The text of the Plan is incorporated in this Agreement by reference. This Agreement and the Notice of Grant are subject to all terms and provisions of the Plan. In the event of a conflict between one or more provisions of this Agreement or the Notice of Grant and one or more provisions of the Plan, the provisions of the Plan will govern.

 

This Agreement, the Notice of Grant, any duly authorized written agreement between you and the Company and the Plan constitute the entire understanding between you and the Company regarding this award. Any prior agreements, commitments or negotiations concerning this award are superseded. This Agreement may be amended only by another written agreement between the parties.

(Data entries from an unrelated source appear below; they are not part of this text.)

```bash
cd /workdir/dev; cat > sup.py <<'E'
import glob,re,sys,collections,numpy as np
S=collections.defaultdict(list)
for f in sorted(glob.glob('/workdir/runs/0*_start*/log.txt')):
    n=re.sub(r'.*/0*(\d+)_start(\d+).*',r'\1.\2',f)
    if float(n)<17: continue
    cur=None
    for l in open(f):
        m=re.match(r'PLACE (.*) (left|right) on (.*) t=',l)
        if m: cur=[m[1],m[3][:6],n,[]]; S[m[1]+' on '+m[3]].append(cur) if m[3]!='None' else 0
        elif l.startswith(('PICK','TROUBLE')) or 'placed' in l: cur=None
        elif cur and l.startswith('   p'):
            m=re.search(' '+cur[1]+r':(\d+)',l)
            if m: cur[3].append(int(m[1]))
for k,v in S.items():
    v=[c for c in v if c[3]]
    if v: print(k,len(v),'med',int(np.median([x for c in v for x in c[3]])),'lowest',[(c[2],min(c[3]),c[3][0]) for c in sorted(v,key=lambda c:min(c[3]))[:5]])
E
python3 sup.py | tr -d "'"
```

Administrator Authority    The Administrator will have the power to interpret the Plan, the Notice of Grant and this Agreement and to adopt such rules for the administration, interpretation and application of the Plan as are consistent therewith and to interpret or revoke any such rules (including, but not limited to, the determination of whether or not any RSUs have vested). All actions taken and all interpretations and determinations made by the Administrator in good faith will be final and binding upon you, the Company and all other interested persons. No member of the Administrator will be personally liable for any action, determination or interpretation made in good faith with respect to the Plan, the Notice of Grant or this Agreement.

BY SIGNING THE NOTICE OF GRANT, YOU AGREE TO ALL OF THE TERMS AND

CONDITIONS DESCRIBED ABOVE AND IN THE PLAN.